Similarly, about half of the state’s children with bipolar disorder who might need WISe are likely missing out on services, the state data shows. And the program serves a disproportionately high number of those with mental health conditions that are sometimes less severe, such as anxiety, ADHD and impulse control problems; Sasser notes that it’s likely some kids with ADHD have multiple diagnoses, however, which would make their treatment plan more complex. 

Those ages 18-20 are harder to attract into WISe because they have more rights over their own care, and they may not want to be told what to do, said Tina Burrell, a Health Care Authority acting supervisor who has been involved in implementing WISe since 2014. Burrell said HCA is now paying a youth peer to do outreach to this age group.

HCA officials caution that there are complicated factors behind the numbers: For example, certain conditions like bipolar are being categorized differently now, compared to when the state created its original estimate.
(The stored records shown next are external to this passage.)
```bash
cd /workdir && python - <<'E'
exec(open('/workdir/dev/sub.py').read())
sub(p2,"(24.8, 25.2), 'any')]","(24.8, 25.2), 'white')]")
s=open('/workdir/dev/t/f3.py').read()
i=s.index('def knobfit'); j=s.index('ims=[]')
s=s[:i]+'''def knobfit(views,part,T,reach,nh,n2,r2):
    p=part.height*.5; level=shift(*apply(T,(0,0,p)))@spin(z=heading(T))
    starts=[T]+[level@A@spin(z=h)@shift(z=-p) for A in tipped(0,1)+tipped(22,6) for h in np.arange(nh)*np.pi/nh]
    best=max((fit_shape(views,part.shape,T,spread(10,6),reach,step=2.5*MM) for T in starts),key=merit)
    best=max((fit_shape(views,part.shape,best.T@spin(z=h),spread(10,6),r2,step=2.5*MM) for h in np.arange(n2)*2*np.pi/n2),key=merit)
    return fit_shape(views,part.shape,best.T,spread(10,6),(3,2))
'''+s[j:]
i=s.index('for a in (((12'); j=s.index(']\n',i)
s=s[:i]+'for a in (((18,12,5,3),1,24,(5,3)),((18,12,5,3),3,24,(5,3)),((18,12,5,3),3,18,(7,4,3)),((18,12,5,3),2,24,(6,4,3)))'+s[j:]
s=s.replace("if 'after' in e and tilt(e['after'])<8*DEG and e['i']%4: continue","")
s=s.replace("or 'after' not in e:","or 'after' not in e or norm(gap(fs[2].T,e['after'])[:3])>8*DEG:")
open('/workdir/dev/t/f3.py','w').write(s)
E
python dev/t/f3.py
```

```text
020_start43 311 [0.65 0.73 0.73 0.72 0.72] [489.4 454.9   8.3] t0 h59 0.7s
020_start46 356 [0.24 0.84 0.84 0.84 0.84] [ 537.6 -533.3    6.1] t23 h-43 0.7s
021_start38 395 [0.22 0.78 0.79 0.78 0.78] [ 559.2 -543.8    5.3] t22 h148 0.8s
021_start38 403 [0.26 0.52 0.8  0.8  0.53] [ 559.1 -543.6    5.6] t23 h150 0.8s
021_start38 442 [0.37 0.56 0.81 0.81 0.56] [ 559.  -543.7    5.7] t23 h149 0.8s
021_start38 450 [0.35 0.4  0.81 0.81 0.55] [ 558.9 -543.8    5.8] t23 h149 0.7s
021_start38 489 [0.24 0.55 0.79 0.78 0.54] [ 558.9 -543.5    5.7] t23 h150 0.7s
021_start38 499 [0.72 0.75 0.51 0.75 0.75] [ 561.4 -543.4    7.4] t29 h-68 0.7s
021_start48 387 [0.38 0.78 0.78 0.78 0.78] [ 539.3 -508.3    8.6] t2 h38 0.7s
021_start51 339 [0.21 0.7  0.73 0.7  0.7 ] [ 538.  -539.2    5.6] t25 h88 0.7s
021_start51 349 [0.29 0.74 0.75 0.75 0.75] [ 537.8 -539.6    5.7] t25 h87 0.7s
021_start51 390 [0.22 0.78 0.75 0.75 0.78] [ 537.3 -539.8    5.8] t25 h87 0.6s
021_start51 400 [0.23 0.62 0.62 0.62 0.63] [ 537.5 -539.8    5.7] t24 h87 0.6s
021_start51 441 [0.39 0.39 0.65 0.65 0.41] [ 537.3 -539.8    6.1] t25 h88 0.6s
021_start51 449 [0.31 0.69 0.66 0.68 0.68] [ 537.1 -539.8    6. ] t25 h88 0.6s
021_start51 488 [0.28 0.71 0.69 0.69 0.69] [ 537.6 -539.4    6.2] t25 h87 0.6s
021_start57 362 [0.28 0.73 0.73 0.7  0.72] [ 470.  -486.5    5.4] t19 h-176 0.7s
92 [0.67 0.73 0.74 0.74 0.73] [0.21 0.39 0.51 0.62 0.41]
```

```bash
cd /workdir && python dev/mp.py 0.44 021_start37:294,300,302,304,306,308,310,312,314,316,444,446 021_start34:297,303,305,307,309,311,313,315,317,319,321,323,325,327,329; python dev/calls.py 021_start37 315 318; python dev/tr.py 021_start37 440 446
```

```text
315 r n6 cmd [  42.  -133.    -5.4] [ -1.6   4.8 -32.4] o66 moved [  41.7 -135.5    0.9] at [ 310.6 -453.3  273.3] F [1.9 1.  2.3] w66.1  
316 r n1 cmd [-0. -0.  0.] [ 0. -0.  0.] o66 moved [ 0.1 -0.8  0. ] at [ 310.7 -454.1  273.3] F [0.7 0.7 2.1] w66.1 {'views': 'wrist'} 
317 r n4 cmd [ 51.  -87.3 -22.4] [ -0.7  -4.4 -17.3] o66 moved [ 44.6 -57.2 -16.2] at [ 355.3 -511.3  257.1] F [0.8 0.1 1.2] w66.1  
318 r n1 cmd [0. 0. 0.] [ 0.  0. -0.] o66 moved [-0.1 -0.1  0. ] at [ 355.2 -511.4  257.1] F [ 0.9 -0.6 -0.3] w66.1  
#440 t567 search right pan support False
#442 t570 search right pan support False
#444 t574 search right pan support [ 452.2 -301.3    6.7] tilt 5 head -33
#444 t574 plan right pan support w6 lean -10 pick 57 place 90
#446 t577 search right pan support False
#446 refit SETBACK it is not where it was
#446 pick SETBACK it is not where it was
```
But Gardner sees these discrepancies as a form of cherry-picking kids who are easier to serve, “and the result is you don’t necessarily get to the kids who are like the young person who is now stuck in the hospital,” he said, referring to Charlie. 

“It’s a fundamental flaw,” he added.

At least one other state, Maine, could face serious legal consequences for similar shortcomings. On June 22, the civil rights division of the U.S. Department of Justice unveiled details of an investigation of Maine’s pediatric mental health system, finding the state had violated the Americans with Disabilities Act. Similar to Washington, hundreds of Maine children who are eligible for outpatient or community-based care are instead living away from their families in hospitals and other residential treatment settings. 

As Charlie passes one year locked inside Seattle Children’s, he has missed every holiday, celebrating his 18th birthday, and his high school graduation. Every week, his mom still joins a Zoom call with upward of 40 people from various state agencies, medical providers — and lots of lawyers — to talk, and talk and talk about what’s next.

A couple of days each week, a caretaker from an outpatient provider called Good Intentions visits his hospital room to work with him on behavior. Carmin sees this new service as a small win.

But the fight’s not over, she said, until Charlie comes home.